6 Conclusion and further directions

We have conducted an empirical study of the choice between a reflexive and a non-reflexive possessive in Russian imperative sentences based on data from the spoken subcorpus of the Russian National Corpus. Our goal was to find out how often both possessives are used, what combination of factors constrains their use, and how influential each factor is. In addition to the semantic variables known from the literature (referentiality, animacy, and alienability of the possessum), we also considered three pragmatic factors: address form, verbal aspect, and imperative type.

We found that the address form is the most important factor in determining the choice between the two possessives in Russian imperative utterances. Almost exclusively a reflexive possessive is used with the informal \(ty\)-address. With a formal \(Vy\)-address, there is a 50% chance that a reflexive possessive will be used. A non-reflexive possessive is preferred when the possessum is referentially unique and alienable, the imperative is speaker-oriented, and the verb is perfective.

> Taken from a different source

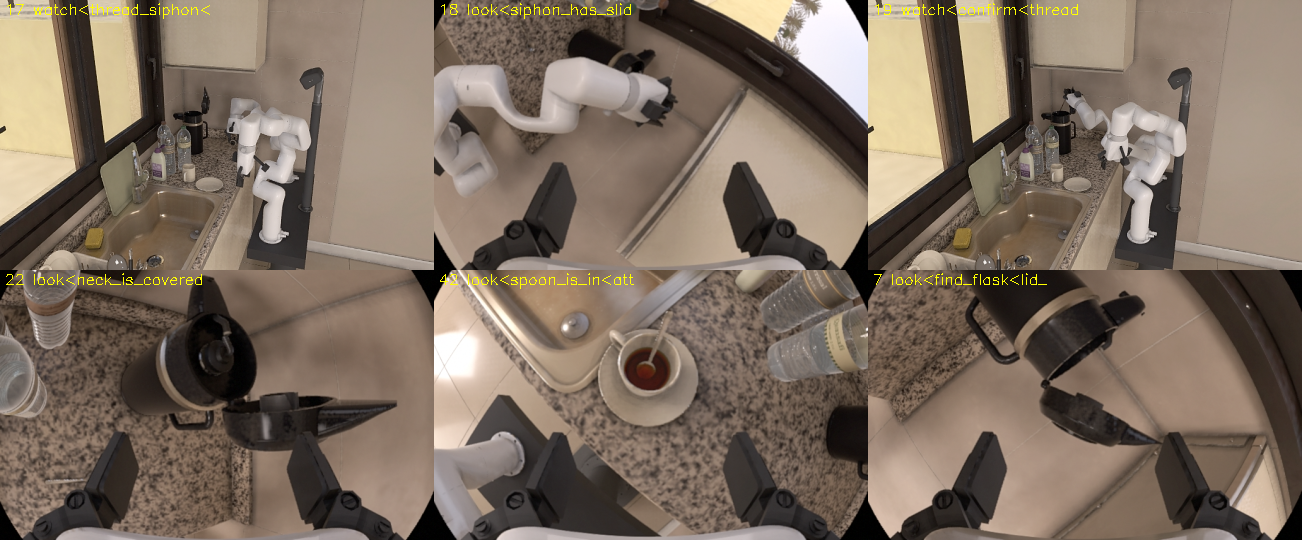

It seems that the process of establishing the reflexive possessive as the default form for coreference with the subject in Russian is almost complete in 2P informal imperative utterances. In 2P formal imperatives, however, the change is still ongoing, and the use of a reflexive or non-reflexive possessive is determined by the referential uniqueness of the possessive relation and the speaker’s politeness strategy. We argued that the polite interpretation might have arisen as a pragmatic inference from the plurality component in the semantic meaning of the non-reflexive possessive Vaš in face-threatening speech acts. This idea deserves a detailed diachronic investigation showing when and in which contexts the polite meaning of a non-reflexive possessive emerged. Furthermore, experimental studies like de Hoop et al. (2016) are needed to confirm that non-reflexive possessives in imperative contexts are indeed perceived as polite by Russian native speakers. In our study, politeness was inferred from the distributional properties of the possessives, but not measured directly. It would also be interesting to explore the dimension of impoliteness and to investigate in which contexts a reflexive possessive is perceived as impolite. Finally, it is desirable to replicate our study on more recent and more spontaneous conversational data than the spoken subcorpus of the RNC.